It’s a straightforward question, but many turbomachinery engineers can’t easily explain the physics behind blade twist. Some shorter high-pressure turbine (HPT) blades appear nearly 2D in shape (little or no twist). Blade twist is more commonly seen in taller turbine blades, which should give an immediate clue as to origin of blade twist.


Twisted Blade TurbineAs with many other turbomachinery blading design questions, the origin of twist can be explained by drawing vector diagrams for the appropriate sections, in this case, for a turbine blade hub, mean, and tip blade sections. The following figure shows such a diagram for a free vortex blade design. Three main velocity components are shown: ‘U’, the wheel speed, ‘W’, the flow velocity in the relative frame, and ‘C’, the flow velocity in the absolute frame. The tangential component of the absolute velocity, Cɵ, is also shown for each section. Remembering turbomachinery vector diagram addition, relative velocity + blade speed = absolute velocity, which checks out for the vector diagrams shown in this figure.

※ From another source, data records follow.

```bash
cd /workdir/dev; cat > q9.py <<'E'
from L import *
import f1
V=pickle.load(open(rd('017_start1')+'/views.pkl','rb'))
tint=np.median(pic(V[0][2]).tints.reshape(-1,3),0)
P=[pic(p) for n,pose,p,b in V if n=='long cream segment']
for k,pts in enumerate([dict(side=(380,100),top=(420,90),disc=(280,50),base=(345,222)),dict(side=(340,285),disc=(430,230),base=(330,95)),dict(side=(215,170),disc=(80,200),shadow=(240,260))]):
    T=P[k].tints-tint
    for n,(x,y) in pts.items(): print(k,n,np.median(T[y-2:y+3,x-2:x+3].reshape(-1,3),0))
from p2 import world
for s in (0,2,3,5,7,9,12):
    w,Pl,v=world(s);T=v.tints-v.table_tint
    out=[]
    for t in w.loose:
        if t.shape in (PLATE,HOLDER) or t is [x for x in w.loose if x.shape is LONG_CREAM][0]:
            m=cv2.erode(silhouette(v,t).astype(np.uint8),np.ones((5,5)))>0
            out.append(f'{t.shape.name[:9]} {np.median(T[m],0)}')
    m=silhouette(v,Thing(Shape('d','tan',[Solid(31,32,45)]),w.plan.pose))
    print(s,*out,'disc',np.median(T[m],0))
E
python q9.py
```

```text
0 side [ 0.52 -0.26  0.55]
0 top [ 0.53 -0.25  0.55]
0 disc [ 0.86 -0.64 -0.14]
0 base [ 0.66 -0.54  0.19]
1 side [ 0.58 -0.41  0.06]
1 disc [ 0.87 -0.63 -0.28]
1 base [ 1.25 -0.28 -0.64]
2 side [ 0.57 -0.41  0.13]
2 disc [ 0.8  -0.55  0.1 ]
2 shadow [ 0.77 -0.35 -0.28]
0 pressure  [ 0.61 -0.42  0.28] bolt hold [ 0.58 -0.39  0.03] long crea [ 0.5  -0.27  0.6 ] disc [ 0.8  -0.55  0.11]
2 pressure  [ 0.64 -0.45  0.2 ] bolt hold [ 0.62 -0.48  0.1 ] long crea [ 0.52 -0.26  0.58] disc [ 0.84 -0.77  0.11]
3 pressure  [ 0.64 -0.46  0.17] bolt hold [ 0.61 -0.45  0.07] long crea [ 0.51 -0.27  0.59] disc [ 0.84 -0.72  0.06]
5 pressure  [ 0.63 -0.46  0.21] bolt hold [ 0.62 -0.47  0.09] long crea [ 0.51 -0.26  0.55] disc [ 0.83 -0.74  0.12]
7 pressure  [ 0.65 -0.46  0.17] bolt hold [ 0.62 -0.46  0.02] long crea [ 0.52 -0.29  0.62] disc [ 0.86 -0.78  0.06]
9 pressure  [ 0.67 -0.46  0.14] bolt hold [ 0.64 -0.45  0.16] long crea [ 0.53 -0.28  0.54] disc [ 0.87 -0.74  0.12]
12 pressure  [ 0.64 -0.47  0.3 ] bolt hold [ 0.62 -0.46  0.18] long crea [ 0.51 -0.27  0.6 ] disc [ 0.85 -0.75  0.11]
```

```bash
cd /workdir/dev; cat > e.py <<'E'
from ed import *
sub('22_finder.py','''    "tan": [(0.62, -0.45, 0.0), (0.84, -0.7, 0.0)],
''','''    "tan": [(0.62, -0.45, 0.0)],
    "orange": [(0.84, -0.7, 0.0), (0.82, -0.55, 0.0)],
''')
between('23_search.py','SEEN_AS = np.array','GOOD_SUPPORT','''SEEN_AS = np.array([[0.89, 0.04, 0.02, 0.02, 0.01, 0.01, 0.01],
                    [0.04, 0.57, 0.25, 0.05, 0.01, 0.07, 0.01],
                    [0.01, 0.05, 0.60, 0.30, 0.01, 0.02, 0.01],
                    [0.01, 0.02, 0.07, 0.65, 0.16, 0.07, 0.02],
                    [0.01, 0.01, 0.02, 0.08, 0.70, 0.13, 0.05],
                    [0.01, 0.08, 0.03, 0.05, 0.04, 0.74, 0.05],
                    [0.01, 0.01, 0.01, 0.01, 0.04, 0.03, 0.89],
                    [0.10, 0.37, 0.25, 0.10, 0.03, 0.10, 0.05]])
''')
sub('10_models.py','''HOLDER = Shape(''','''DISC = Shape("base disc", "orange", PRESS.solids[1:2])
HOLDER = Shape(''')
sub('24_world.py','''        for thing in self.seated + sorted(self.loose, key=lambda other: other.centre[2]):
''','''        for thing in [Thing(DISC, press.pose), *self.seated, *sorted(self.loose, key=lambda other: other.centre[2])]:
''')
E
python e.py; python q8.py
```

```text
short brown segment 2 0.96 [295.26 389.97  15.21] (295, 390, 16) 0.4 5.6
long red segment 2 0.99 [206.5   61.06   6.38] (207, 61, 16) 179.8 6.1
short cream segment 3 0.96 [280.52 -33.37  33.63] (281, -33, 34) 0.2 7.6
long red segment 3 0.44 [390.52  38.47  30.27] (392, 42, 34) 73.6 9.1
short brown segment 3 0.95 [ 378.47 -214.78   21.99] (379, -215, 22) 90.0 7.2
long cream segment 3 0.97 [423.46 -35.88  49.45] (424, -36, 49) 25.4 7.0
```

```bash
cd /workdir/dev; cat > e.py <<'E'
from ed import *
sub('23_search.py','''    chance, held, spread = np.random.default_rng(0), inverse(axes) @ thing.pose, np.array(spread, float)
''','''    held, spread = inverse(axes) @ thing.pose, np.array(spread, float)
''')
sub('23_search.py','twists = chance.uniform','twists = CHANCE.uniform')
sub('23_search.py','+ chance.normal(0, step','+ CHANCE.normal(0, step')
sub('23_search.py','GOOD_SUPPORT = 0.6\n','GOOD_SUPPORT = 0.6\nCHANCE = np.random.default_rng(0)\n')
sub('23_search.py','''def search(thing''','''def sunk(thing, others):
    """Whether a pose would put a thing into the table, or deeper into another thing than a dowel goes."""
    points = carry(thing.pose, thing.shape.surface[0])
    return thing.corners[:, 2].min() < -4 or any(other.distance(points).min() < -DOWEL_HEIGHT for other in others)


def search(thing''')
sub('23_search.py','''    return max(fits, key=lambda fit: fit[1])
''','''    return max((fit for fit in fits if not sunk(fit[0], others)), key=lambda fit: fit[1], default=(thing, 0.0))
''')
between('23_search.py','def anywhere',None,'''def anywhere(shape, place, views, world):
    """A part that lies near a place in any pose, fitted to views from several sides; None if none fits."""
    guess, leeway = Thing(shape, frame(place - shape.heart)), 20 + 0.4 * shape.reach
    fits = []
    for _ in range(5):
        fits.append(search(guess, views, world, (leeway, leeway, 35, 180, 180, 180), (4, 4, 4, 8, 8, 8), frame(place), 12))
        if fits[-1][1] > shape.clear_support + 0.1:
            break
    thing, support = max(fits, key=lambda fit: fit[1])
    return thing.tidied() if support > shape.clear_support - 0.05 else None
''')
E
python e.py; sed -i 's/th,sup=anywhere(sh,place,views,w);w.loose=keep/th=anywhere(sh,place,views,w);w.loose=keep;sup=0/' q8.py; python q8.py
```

 Velocity Triangle and Sketches of Blade Sections

The reason for blade twist becomes apparent after studying this figure. For approximately the same inlet absolute velocity, the relative inlet velocity, and more importantly, for twist, the relative inlet angle varies significantly from hub to shroud because ‘U’, the wheel speed, varies so much. The relative blade angle at the hub is fairly large, and in the opposite direction of the blade exit angle, leading to a lot of turning and low section stagger angle. The relative flow angle at the tip is much lower, even negative, leading to an inlet blade angle that is in the opposite direction as the hub section, and with less blade turning to the exit of the blade (the blade exit angle is relatively constant from hub to shroud in this example),  leading to a lot of blade section twist from hub to shroud.  So, it is the fact that U varies with radius from the hub to shroud of a turbine blade, and with U, the relation between the absolute and relative velocities and flow angles, that leads to blade twist. Going back to the shorter HPT blades, the difference between hub and shroud radius and, consequently, wheel speed is much smaller, allowing these types of blades to be made of constant section with little or no twist, with little or no aerodynamic impact.


Blading can be designed with different radial equilibrium solutions, leading to different radial profiles of work extraction, and different radial profiles of Cɵ. In the case of the free vortex design, shown in the figure above, RCɵ is constant, leading to the distribution shown, with lower Cɵ at the larger radius. Other radial equilibrium solutions are possible, such as linear forced vortex, or parabolic forced vortex. These distributions change the radial work distribution, as well as the twist distribution, but, typically, still lead to blading which is considered twisted. The radial work distribution can impact blade twist, but the change in radius from hub to tip is the main driver.